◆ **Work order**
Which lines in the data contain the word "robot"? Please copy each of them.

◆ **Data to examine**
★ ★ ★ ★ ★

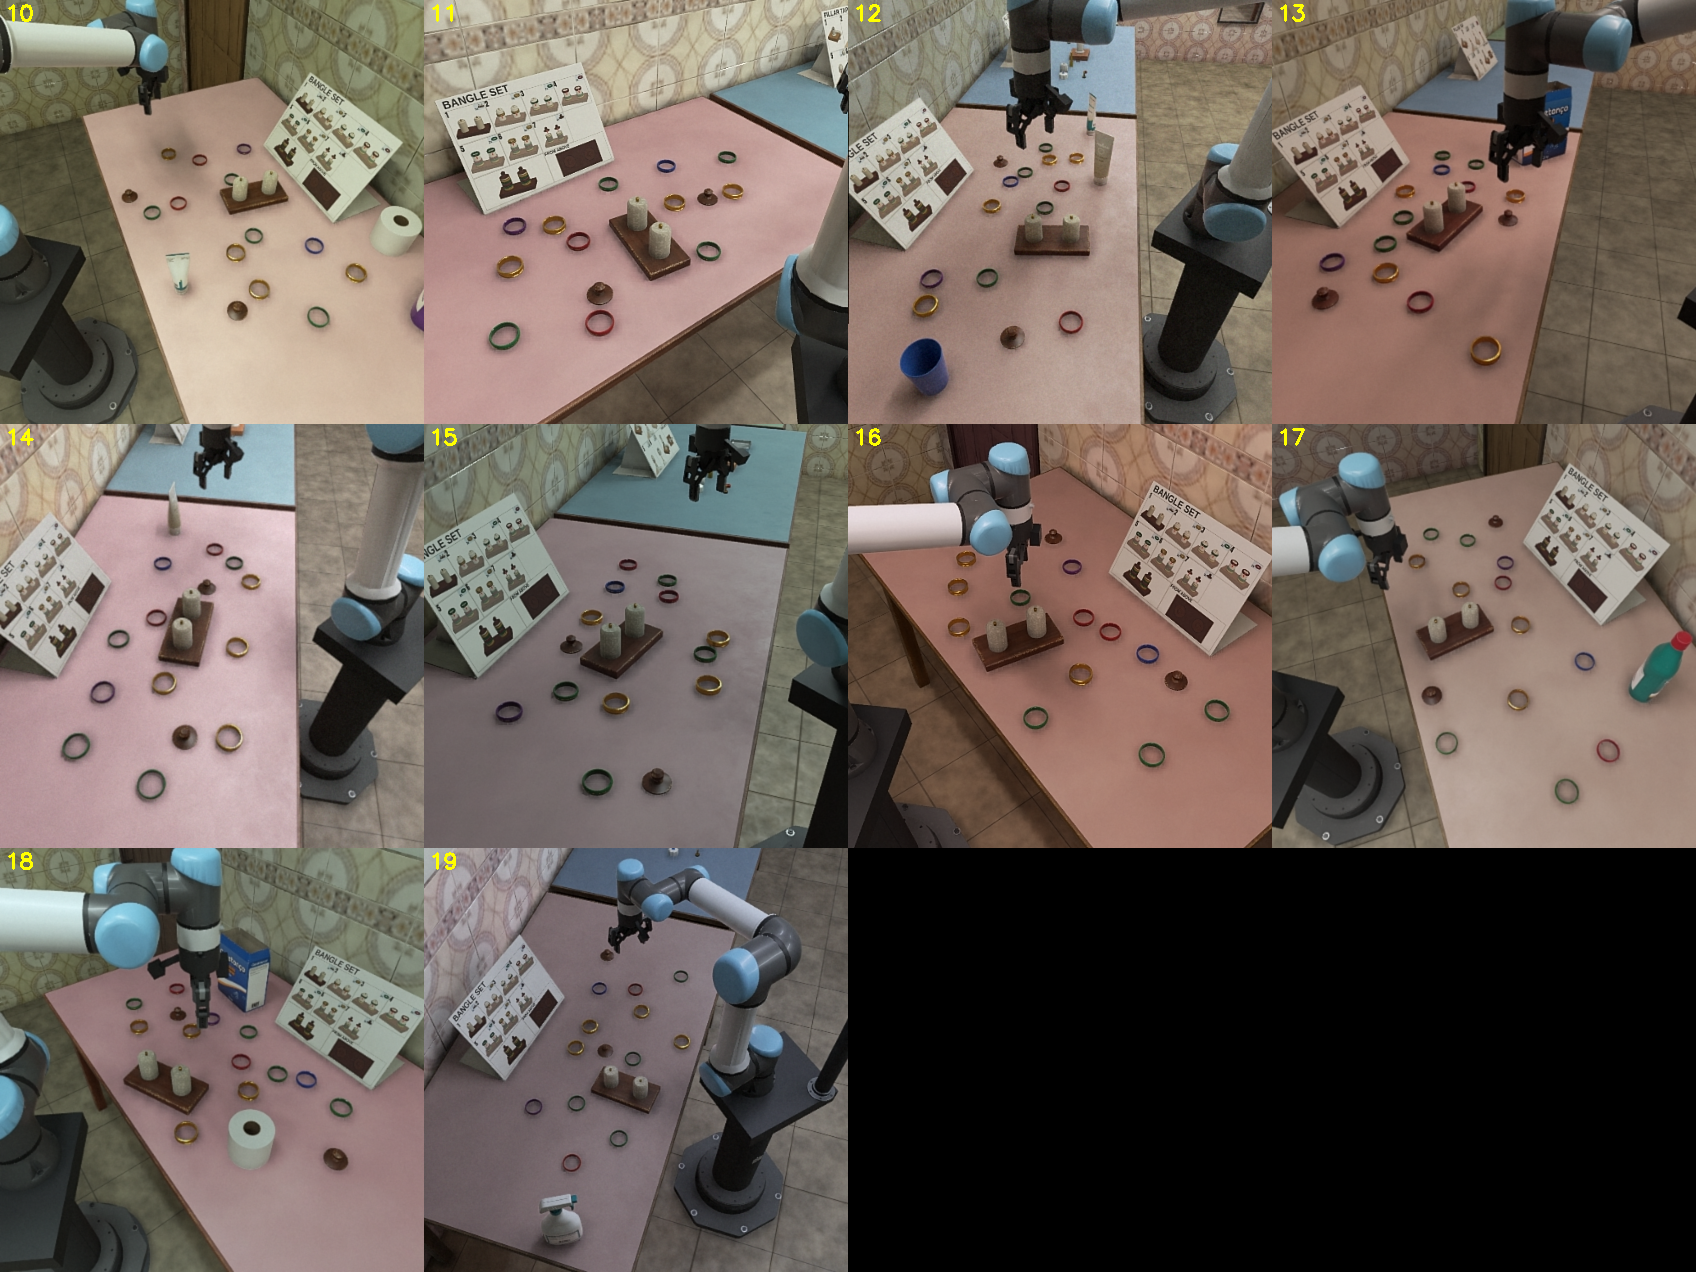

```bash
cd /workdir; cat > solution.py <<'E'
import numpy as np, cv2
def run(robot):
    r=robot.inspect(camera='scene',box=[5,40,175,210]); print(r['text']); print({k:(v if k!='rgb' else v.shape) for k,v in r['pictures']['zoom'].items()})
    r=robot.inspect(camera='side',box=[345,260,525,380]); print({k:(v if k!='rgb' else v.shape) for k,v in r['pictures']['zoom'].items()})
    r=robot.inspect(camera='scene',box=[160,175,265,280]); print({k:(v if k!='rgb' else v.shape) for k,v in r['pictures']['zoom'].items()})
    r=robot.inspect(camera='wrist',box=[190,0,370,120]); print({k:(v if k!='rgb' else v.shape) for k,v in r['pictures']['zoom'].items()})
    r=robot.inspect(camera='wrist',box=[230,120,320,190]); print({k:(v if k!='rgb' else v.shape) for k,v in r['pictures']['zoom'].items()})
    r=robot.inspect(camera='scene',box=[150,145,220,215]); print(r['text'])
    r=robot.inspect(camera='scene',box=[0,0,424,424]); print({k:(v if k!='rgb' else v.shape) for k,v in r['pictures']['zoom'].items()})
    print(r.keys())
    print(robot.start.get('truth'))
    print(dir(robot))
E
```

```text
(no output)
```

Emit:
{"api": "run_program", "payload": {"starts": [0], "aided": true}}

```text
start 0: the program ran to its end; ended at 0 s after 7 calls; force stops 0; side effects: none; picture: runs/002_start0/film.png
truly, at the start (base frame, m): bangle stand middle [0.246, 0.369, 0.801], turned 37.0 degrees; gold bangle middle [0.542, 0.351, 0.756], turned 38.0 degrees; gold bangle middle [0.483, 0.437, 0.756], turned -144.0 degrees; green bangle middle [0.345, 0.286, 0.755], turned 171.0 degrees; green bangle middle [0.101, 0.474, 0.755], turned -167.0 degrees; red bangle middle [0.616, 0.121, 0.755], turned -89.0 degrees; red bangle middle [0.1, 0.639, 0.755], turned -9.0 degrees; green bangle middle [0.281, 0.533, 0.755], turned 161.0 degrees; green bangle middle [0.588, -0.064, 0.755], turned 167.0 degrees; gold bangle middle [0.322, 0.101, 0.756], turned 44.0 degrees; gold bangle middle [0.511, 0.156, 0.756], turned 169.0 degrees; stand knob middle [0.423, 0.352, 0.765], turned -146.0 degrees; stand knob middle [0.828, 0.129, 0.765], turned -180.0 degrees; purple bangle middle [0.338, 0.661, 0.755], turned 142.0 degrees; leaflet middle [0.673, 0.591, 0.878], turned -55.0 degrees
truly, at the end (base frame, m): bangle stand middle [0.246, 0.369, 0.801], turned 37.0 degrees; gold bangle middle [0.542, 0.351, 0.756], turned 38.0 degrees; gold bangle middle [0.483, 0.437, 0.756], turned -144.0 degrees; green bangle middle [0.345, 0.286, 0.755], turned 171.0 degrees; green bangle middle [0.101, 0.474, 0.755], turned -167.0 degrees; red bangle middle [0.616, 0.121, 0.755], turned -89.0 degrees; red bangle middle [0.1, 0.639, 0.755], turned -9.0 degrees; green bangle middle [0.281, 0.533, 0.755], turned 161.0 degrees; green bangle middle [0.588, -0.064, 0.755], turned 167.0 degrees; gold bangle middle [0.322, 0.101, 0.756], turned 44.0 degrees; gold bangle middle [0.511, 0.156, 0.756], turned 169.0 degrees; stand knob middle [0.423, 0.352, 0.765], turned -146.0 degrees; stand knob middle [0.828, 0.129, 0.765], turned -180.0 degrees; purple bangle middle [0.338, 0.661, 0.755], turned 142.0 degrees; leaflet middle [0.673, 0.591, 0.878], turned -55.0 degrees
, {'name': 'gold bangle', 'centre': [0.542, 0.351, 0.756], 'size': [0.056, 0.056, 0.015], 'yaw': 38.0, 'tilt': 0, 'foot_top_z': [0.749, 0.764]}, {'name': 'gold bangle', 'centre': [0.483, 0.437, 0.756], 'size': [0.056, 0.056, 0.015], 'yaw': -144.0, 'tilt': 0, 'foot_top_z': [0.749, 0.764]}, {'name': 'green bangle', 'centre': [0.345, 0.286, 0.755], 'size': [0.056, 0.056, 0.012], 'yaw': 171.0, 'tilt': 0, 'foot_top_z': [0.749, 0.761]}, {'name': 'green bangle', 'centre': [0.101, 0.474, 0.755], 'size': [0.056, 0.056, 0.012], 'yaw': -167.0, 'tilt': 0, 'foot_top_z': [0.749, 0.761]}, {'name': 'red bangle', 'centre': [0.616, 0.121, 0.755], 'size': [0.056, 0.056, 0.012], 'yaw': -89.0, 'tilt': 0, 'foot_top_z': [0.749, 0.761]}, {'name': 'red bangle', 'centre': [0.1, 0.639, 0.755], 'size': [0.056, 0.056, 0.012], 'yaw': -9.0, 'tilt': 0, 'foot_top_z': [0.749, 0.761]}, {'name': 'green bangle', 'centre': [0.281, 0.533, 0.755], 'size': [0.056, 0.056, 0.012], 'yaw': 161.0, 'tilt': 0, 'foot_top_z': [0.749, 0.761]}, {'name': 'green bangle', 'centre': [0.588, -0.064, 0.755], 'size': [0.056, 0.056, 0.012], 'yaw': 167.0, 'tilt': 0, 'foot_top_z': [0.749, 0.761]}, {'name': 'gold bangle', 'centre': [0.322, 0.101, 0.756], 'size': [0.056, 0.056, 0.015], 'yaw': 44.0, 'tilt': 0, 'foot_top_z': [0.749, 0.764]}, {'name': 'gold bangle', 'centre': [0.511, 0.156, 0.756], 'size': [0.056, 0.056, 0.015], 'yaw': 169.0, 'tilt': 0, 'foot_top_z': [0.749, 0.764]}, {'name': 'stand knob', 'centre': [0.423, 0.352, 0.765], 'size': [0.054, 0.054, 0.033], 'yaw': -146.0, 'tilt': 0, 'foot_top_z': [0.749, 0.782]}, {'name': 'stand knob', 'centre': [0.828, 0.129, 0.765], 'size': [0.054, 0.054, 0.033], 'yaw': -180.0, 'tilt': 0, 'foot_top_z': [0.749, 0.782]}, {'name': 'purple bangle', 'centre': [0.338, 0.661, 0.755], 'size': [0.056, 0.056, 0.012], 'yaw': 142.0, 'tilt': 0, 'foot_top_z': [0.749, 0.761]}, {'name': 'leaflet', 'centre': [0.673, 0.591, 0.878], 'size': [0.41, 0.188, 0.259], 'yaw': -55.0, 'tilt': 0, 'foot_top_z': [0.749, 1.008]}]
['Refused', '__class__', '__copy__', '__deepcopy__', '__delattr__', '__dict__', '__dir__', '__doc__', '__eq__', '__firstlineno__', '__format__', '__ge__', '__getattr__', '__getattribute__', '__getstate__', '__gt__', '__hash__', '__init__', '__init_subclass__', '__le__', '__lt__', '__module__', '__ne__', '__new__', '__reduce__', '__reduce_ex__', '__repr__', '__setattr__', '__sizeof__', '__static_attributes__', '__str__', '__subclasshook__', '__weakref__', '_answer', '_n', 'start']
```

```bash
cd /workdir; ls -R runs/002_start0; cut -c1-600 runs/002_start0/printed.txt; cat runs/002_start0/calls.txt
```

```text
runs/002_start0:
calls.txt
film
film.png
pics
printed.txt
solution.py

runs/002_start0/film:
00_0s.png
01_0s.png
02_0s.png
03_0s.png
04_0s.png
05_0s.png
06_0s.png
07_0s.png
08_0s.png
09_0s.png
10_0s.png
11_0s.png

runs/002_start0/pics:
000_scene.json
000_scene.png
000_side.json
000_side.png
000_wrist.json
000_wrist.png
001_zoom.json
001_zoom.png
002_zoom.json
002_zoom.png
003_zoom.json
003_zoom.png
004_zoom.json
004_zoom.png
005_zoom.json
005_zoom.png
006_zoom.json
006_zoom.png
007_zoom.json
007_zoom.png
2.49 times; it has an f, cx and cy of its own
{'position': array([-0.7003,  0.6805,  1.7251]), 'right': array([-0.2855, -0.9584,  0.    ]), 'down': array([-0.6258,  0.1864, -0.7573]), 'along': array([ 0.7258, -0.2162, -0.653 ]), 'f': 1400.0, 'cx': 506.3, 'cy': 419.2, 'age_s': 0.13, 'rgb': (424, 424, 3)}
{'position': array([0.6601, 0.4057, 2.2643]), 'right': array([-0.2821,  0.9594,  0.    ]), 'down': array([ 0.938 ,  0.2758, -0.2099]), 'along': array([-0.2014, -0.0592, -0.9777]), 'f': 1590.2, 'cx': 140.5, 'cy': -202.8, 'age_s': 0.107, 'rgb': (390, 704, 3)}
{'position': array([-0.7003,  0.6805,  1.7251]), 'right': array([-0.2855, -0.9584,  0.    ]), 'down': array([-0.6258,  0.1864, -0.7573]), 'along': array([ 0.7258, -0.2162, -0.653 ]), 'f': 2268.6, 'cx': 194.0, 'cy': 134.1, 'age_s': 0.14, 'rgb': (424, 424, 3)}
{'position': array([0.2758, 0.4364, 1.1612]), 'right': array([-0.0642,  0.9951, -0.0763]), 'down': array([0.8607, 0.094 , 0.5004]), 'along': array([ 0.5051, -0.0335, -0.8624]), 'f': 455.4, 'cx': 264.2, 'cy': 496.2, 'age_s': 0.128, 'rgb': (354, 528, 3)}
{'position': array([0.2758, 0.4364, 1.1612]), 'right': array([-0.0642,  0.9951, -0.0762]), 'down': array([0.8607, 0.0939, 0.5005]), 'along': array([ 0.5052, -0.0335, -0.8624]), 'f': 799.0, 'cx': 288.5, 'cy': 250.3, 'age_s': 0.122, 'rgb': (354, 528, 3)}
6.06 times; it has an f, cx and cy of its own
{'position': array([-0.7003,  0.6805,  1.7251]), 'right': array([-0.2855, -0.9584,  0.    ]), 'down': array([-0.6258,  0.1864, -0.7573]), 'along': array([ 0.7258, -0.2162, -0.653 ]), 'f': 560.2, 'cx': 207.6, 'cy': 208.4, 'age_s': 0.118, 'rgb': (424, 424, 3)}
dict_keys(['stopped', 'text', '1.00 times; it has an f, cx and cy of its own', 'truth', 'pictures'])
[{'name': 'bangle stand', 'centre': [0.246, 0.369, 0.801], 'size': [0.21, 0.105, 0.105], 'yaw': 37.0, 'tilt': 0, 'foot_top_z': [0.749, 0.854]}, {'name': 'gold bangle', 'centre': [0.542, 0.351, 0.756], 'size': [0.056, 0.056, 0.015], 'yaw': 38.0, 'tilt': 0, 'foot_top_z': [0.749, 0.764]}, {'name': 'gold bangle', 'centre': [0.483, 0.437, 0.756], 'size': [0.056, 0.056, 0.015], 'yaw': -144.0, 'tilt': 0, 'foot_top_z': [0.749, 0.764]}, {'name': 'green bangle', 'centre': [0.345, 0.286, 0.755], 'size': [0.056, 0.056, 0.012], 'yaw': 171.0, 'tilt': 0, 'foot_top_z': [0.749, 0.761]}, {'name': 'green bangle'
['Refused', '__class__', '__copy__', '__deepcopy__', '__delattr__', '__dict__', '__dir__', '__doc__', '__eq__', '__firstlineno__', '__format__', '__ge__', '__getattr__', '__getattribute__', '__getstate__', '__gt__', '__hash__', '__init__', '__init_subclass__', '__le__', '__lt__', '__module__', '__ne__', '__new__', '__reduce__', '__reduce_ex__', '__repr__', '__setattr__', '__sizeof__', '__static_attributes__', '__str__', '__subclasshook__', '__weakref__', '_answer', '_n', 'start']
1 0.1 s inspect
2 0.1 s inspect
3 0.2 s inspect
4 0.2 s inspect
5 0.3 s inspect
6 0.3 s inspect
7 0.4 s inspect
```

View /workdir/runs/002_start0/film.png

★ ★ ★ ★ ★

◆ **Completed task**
def run(robot):
    r=robot.inspect(camera='scene',box=[5,40,175,210]); print(r['text']); print({k:(v if k!='rgb' else v.shape) for k,v in r['pictures']['zoom'].items()})
    r=robot.inspect(camera='side',box=[345,260,525,380]); print({k:(v if k!='rgb' else v.shape) for k,v in r['pictures']['zoom'].items()})
    r=robot.inspect(camera='scene',box=[160,175,265,280]); print({k:(v if k!='rgb' else v.shape) for k,v in r['pictures']['zoom'].items()})
    r=robot.inspect(camera='wrist',box=[190,0,370,120]); print({k:(v if k!='rgb' else v.shape) for k,v in r['pictures']['zoom'].items()})
    r=robot.inspect(camera='wrist',box=[230,120,320,190]); print({k:(v if k!='rgb' else v.shape) for k,v in r['pictures']['zoom'].items()})
    r=robot.inspect(camera='scene',box=[150,145,220,215]); print(r['text'])
    r=robot.inspect(camera='scene',box=[0,0,424,424]); print({k:(v if k!='rgb' else v.shape) for k,v in r['pictures']['zoom'].items()})
    print(robot.start.get('truth'))
    print(dir(robot))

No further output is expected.